Imagine a day when medical treatment will allow a human being to grow a new leg or arm where one has been amputated.
Consider the possibilities of regenerating other body tissue lost or damaged from injury or disease.
Can scientists learn how some animals like salamanders and newts re-grow limbs and use this knowledge to help humans grow new legs, arms and other body tissue?
That is what several groups of researchers plan to find out using multimillion dollar grants from the U.S. Defense Advanced Research Projects Agency (DARPA).
The research involved in these DARPA-sponsored efforts has been called “mind-blowing.”
Researchers from many prestigious institutions are part of the effort to understand how genetics and other factors affect the ability of many of Earth’s creatures to regenerate tissue, limbs and even spinal cords.
HELPING INJURED TROOOPS
The DARPA funding is in response to the large numbers of U.S. military personnel who have become amputees as a result of the wars in Iraq and Afghanistan.
More than 400 troops have lost limbs from violence in Iraq and nearly 40 from fighting in Afghanistan.
In addition, many military personnel have sustained other serious injuries, including burns, severe head and face trauma and other significant damage to body tissues.

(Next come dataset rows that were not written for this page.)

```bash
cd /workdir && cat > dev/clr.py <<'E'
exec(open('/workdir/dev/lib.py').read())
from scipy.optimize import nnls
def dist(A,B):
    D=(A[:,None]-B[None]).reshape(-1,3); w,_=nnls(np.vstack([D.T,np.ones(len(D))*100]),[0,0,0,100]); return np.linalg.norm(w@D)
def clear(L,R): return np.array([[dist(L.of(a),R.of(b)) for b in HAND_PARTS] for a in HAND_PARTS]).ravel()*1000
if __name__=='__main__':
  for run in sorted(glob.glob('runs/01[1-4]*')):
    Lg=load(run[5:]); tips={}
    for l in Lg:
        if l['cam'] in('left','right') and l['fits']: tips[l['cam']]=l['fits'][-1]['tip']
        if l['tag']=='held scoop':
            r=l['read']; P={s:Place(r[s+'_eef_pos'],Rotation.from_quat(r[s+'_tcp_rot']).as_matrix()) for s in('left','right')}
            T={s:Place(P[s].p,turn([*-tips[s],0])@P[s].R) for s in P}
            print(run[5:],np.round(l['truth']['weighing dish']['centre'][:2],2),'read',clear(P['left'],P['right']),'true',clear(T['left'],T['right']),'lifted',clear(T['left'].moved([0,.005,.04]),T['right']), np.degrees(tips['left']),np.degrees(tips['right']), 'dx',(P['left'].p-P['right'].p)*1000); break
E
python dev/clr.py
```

Improved body armor, though late in coming for many troops in Iraq, has proven valuable in protecting troops’ torso from bullets and when improvised explosive devices (IEDs) have been detonated along Iraq’s roads.
However, troops’ arms and legs as well as the neck, face and head have been tragically vulnerable to IEDs.
In addition to traumatic amputation, when a limb is completely blown off and severed from the explosion, many troops have required surgical amputation due to the severity of the injuries.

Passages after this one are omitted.